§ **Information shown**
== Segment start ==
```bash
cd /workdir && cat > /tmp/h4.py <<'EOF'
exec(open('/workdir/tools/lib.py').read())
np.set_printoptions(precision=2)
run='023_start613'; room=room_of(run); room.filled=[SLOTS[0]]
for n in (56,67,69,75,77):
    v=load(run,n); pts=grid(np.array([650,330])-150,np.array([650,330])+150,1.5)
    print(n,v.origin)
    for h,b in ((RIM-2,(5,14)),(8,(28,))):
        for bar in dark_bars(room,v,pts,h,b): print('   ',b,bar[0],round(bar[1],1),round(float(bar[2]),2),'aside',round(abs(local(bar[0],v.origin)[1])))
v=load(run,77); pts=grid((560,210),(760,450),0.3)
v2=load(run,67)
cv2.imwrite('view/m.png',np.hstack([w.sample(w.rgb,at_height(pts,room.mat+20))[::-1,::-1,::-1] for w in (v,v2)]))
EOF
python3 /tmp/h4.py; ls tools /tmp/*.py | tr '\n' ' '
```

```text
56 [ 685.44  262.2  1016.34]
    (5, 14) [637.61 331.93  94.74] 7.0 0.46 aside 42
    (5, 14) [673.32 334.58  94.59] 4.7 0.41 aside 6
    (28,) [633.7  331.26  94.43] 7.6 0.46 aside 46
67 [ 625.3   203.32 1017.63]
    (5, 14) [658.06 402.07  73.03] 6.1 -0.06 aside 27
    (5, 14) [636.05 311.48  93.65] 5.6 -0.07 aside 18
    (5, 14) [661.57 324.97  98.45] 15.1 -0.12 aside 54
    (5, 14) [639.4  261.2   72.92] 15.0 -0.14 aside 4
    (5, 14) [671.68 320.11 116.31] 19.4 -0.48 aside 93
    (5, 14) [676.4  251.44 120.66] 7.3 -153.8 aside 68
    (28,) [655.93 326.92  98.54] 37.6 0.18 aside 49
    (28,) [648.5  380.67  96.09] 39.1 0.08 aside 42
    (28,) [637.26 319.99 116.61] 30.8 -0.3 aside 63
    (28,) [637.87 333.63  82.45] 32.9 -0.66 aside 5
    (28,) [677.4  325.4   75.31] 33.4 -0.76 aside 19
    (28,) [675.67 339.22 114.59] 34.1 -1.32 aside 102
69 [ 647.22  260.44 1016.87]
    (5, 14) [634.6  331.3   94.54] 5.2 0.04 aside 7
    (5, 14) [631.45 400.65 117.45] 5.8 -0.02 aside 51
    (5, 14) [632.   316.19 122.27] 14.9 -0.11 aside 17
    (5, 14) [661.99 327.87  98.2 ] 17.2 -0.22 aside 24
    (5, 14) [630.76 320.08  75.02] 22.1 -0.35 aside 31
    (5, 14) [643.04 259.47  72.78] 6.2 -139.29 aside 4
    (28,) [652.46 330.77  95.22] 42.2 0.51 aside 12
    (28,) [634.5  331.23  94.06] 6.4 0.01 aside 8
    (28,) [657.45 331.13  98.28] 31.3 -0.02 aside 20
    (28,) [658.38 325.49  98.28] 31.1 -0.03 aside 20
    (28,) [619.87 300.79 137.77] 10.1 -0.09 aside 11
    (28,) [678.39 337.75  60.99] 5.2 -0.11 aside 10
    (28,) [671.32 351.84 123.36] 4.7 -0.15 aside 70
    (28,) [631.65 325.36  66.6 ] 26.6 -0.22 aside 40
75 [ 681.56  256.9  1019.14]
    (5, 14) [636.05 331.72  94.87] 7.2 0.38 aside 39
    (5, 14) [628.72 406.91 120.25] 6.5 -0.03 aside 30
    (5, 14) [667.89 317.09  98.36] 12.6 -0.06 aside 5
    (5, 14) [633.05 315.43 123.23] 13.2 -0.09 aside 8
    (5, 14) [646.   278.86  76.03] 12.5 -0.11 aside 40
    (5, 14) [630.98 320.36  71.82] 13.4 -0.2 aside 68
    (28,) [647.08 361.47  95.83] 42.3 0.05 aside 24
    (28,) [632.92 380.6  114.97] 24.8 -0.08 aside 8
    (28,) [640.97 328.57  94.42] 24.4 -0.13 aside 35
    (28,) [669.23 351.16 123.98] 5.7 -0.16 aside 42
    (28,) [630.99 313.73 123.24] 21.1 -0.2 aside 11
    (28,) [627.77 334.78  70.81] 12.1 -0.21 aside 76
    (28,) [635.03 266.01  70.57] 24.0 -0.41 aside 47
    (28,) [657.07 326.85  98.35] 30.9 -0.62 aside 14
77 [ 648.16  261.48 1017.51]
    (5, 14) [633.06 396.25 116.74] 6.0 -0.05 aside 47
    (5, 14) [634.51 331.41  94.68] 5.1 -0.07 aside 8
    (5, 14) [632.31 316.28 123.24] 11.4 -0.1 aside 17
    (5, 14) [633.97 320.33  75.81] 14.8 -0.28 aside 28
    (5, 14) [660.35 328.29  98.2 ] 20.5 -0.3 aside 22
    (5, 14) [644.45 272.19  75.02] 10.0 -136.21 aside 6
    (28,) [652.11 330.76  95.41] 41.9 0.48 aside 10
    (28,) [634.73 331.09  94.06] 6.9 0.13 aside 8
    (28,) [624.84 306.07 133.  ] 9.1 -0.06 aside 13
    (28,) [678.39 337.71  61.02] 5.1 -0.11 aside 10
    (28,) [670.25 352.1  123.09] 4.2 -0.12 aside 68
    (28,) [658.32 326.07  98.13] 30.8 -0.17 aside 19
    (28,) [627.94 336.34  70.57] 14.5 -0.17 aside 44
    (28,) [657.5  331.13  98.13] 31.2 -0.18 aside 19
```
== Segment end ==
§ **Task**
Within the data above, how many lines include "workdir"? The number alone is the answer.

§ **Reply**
2